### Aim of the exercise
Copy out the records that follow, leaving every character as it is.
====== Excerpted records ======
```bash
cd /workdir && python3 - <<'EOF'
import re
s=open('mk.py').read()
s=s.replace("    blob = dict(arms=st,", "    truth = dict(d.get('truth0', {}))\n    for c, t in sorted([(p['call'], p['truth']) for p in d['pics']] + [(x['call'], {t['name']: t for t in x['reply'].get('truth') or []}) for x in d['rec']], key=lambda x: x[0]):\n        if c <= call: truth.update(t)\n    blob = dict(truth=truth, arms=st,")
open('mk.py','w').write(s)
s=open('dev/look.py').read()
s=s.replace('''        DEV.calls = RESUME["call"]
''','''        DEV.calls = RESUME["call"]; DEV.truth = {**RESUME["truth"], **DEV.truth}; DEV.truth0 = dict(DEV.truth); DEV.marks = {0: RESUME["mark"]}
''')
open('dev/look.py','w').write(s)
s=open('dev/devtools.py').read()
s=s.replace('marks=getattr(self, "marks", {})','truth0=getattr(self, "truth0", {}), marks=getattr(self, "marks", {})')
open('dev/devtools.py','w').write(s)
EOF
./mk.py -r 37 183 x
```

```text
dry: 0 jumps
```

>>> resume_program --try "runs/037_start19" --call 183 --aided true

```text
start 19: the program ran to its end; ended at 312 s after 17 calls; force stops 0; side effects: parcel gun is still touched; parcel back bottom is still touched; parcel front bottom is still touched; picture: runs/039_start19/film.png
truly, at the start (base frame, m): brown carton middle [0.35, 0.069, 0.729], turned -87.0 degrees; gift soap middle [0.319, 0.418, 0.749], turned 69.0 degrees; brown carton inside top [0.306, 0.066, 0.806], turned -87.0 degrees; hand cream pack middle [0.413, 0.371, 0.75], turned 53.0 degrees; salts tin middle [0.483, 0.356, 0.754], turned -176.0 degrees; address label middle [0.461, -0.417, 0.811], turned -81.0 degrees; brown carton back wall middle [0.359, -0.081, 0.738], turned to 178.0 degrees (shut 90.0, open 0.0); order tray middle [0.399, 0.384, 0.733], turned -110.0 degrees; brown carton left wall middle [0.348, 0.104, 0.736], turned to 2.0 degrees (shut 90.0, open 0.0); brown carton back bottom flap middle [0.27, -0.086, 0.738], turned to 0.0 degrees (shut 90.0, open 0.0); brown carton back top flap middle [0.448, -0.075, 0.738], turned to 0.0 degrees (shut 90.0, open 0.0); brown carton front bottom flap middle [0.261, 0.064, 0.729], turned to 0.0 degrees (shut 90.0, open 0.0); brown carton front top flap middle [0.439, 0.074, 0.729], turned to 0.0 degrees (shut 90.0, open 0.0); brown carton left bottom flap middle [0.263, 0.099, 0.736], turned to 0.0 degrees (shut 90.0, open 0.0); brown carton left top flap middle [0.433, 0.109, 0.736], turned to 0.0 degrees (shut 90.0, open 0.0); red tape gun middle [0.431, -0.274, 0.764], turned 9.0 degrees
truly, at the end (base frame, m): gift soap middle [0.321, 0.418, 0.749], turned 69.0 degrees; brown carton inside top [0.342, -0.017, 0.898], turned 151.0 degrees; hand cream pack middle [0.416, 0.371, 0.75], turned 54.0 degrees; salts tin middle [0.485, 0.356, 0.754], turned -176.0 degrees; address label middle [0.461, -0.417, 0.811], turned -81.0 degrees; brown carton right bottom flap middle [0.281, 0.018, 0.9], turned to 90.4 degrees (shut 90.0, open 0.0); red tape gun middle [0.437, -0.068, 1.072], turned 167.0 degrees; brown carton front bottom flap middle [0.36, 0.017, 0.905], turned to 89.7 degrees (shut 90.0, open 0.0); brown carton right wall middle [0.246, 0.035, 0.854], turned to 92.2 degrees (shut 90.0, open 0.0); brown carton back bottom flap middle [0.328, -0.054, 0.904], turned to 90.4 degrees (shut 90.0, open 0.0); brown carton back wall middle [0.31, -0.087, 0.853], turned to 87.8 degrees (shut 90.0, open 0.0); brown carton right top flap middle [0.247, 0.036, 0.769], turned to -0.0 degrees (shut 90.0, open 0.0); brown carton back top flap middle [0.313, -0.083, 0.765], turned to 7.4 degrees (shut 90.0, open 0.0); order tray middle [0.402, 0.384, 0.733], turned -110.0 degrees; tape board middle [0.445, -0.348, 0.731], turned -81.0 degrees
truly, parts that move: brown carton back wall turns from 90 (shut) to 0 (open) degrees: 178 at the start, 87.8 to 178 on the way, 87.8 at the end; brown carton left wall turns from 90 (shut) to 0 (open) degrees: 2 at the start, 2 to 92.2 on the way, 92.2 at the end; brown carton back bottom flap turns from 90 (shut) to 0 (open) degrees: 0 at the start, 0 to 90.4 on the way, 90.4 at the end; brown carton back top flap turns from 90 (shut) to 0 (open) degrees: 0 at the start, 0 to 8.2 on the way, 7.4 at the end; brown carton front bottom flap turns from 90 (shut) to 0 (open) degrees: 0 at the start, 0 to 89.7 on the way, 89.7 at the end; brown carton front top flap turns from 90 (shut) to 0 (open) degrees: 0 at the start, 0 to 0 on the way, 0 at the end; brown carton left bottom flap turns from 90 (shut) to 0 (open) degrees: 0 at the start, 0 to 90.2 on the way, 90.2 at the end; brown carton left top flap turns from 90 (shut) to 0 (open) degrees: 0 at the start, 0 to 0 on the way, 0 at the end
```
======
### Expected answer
```bash
cd /workdir && python3 - <<'EOF'
import re
s=open('mk.py').read()
s=s.replace("    blob = dict(arms=st,", "    truth = dict(d.get('truth0', {}))\n    for c, t in sorted([(p['call'], p['truth']) for p in d['pics']] + [(x['call'], {t['name']: t for t in x['reply'].get('truth') or []}) for x in d['rec']], key=lambda x: x[0]):\n        if c <= call: truth.update(t)\n    blob = dict(truth=truth, arms=st,")
open('mk.py','w').write(s)
s=open('dev/look.py').read()
s=s.replace('''        DEV.calls = RESUME["call"]
''','''        DEV.calls = RESUME["call"]; DEV.truth = {**RESUME["truth"], **DEV.truth}; DEV.truth0 = dict(DEV.truth); DEV.marks = {0: RESUME["mark"]}
''')
open('dev/look.py','w').write(s)
s=open('dev/devtools.py').read()
s=s.replace('marks=getattr(self, "marks", {})','truth0=getattr(self, "truth0", {}), marks=getattr(self, "marks", {})')
open('dev/devtools.py','w').write(s)
EOF
./mk.py -r 37 183 x
```

```text
dry: 0 jumps
```

>>> resume_program --try "runs/037_start19" --call 183 --aided true

```text
start 19: the program ran to its end; ended at 312 s after 17 calls; force stops 0; side effects: parcel gun is still touched; parcel back bottom is still touched; parcel front bottom is still touched; picture: runs/039_start19/film.png
truly, at the start (base frame, m): brown carton middle [0.35, 0.069, 0.729], turned -87.0 degrees; gift soap middle [0.319, 0.418, 0.749], turned 69.0 degrees; brown carton inside top [0.306, 0.066, 0.806], turned -87.0 degrees; hand cream pack middle [0.413, 0.371, 0.75], turned 53.0 degrees; salts tin middle [0.483, 0.356, 0.754], turned -176.0 degrees; address label middle [0.461, -0.417, 0.811], turned -81.0 degrees; brown carton back wall middle [0.359, -0.081, 0.738], turned to 178.0 degrees (shut 90.0, open 0.0); order tray middle [0.399, 0.384, 0.733], turned -110.0 degrees; brown carton left wall middle [0.348, 0.104, 0.736], turned to 2.0 degrees (shut 90.0, open 0.0); brown carton back bottom flap middle [0.27, -0.086, 0.738], turned to 0.0 degrees (shut 90.0, open 0.0); brown carton back top flap middle [0.448, -0.075, 0.738], turned to 0.0 degrees (shut 90.0, open 0.0); brown carton front bottom flap middle [0.261, 0.064, 0.729], turned to 0.0 degrees (shut 90.0, open 0.0); brown carton front top flap middle [0.439, 0.074, 0.729], turned to 0.0 degrees (shut 90.0, open 0.0); brown carton left bottom flap middle [0.263, 0.099, 0.736], turned to 0.0 degrees (shut 90.0, open 0.0); brown carton left top flap middle [0.433, 0.109, 0.736], turned to 0.0 degrees (shut 90.0, open 0.0); red tape gun middle [0.431, -0.274, 0.764], turned 9.0 degrees
truly, at the end (base frame, m): gift soap middle [0.321, 0.418, 0.749], turned 69.0 degrees; brown carton inside top [0.342, -0.017, 0.898], turned 151.0 degrees; hand cream pack middle [0.416, 0.371, 0.75], turned 54.0 degrees; salts tin middle [0.485, 0.356, 0.754], turned -176.0 degrees; address label middle [0.461, -0.417, 0.811], turned -81.0 degrees; brown carton right bottom flap middle [0.281, 0.018, 0.9], turned to 90.4 degrees (shut 90.0, open 0.0); red tape gun middle [0.437, -0.068, 1.072], turned 167.0 degrees; brown carton front bottom flap middle [0.36, 0.017, 0.905], turned to 89.7 degrees (shut 90.0, open 0.0); brown carton right wall middle [0.246, 0.035, 0.854], turned to 92.2 degrees (shut 90.0, open 0.0); brown carton back bottom flap middle [0.328, -0.054, 0.904], turned to 90.4 degrees (shut 90.0, open 0.0); brown carton back wall middle [0.31, -0.087, 0.853], turned to 87.8 degrees (shut 90.0, open 0.0); brown carton right top flap middle [0.247, 0.036, 0.769], turned to -0.0 degrees (shut 90.0, open 0.0); brown carton back top flap middle [0.313, -0.083, 0.765], turned to 7.4 degrees (shut 90.0, open 0.0); order tray middle [0.402, 0.384, 0.733], turned -110.0 degrees; tape board middle [0.445, -0.348, 0.731], turned -81.0 degrees
truly, parts that move: brown carton back wall turns from 90 (shut) to 0 (open) degrees: 178 at the start, 87.8 to 178 on the way, 87.8 at the end; brown carton left wall turns from 90 (shut) to 0 (open) degrees: 2 at the start, 2 to 92.2 on the way, 92.2 at the end; brown carton back bottom flap turns from 90 (shut) to 0 (open) degrees: 0 at the start, 0 to 90.4 on the way, 90.4 at the end; brown carton back top flap turns from 90 (shut) to 0 (open) degrees: 0 at the start, 0 to 8.2 on the way, 7.4 at the end; brown carton front bottom flap turns from 90 (shut) to 0 (open) degrees: 0 at the start, 0 to 89.7 on the way, 89.7 at the end; brown carton front top flap turns from 90 (shut) to 0 (open) degrees: 0 at the start, 0 to 0 on the way, 0 at the end; brown carton left bottom flap turns from 90 (shut) to 0 (open) degrees: 0 at the start, 0 to 90.2 on the way, 90.2 at the end; brown carton left top flap turns from 90 (shut) to 0 (open) degrees: 0 at the start, 0 to 0 on the way, 0 at the end
```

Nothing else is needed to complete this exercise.